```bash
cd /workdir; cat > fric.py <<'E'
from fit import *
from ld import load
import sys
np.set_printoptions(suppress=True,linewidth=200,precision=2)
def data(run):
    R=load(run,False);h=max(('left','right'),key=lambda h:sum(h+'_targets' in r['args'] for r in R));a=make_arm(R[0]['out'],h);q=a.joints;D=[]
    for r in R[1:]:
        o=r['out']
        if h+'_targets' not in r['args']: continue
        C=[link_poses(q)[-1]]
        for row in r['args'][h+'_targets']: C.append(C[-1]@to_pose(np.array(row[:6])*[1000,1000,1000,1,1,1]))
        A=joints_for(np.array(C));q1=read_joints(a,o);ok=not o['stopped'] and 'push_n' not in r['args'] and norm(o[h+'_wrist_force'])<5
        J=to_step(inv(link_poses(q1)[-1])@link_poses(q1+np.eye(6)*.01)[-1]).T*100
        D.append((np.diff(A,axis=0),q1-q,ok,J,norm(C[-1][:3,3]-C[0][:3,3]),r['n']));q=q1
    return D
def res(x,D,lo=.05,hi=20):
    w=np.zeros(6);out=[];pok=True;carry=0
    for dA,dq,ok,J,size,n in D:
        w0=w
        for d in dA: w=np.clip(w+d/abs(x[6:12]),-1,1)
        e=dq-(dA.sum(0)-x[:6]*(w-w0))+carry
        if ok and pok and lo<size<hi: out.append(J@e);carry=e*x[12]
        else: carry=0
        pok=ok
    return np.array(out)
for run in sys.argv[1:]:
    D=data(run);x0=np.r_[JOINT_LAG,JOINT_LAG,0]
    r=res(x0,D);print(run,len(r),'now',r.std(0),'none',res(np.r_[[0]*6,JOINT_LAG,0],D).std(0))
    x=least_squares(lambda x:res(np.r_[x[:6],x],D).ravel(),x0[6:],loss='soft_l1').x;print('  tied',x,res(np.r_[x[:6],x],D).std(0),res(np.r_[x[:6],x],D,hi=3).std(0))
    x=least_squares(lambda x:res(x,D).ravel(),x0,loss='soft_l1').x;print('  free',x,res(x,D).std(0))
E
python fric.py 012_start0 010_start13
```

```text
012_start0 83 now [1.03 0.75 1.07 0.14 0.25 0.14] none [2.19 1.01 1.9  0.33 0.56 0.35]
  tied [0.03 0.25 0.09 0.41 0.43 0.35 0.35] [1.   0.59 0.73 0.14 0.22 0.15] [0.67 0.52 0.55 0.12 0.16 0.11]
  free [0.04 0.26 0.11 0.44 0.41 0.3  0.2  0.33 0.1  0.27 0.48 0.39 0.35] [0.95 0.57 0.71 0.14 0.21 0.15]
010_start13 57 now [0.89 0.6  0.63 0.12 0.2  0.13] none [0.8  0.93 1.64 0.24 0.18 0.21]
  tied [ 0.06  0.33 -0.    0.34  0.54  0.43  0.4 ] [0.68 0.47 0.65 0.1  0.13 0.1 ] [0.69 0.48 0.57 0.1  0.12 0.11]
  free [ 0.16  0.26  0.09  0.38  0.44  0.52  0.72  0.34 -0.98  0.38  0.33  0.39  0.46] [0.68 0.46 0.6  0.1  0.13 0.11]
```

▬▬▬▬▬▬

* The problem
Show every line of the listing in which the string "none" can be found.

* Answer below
    r=res(x0,D);print(run,len(r),'now',r.std(0),'none',res(np.r_[[0]*6,JOINT_LAG,0],D).std(0))
012_start0 83 now [1.03 0.75 1.07 0.14 0.25 0.14] none [2.19 1.01 1.9  0.33 0.56 0.35]
010_start13 57 now [0.89 0.6  0.63 0.12 0.2  0.13] none [0.8  0.93 1.64 0.24 0.18 0.21]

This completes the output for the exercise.